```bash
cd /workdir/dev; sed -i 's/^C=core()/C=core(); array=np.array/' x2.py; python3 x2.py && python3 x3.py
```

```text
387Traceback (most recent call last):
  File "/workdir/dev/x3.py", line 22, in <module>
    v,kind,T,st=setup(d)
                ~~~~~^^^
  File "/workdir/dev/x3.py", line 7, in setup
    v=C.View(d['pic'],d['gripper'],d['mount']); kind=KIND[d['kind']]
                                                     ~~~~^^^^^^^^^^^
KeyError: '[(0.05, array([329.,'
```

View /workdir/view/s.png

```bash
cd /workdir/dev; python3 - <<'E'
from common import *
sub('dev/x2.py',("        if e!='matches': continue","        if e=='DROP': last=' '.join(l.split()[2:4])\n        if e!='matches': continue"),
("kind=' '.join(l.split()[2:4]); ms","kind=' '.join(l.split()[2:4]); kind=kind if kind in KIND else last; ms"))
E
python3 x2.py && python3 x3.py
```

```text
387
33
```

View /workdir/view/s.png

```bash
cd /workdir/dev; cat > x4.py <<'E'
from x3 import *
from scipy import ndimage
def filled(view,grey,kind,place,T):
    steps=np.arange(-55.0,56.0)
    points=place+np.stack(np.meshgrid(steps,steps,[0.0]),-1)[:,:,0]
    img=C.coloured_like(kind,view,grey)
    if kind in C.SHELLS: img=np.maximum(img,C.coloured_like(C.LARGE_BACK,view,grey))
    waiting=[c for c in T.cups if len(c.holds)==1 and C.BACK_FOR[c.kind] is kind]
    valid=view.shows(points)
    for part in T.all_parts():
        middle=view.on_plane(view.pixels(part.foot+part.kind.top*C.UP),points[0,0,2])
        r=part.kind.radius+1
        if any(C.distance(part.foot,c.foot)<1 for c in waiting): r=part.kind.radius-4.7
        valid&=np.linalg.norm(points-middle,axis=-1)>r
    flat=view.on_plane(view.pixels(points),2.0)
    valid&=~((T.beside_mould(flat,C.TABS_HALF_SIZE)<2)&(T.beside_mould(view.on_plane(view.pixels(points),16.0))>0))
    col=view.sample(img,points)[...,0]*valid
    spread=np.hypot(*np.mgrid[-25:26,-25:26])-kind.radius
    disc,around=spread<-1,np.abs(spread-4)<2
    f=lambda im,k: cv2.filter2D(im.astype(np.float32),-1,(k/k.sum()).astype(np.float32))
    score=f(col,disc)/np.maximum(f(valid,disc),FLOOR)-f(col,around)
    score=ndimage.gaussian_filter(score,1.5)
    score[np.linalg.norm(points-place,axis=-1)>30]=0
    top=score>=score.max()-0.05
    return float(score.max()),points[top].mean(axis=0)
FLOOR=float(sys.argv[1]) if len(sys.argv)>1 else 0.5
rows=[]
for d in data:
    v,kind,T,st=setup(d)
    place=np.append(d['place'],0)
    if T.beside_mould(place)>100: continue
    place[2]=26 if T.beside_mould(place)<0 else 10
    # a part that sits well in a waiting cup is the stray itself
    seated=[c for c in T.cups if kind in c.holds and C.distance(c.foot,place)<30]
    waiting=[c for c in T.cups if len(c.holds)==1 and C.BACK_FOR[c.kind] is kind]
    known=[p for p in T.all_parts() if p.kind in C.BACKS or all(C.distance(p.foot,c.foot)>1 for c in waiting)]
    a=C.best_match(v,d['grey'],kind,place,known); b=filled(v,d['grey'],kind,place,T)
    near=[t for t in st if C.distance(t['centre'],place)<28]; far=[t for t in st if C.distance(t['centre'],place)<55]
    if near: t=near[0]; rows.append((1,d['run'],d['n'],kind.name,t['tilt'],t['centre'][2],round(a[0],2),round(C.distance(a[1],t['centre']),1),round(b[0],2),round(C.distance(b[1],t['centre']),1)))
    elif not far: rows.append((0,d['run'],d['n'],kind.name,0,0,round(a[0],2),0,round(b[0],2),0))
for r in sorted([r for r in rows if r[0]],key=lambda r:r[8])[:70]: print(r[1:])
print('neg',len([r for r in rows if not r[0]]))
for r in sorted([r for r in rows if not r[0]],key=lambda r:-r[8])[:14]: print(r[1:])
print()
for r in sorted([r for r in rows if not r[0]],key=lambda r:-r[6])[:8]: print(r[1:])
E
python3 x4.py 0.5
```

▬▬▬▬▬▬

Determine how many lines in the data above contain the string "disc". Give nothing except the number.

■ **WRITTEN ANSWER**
2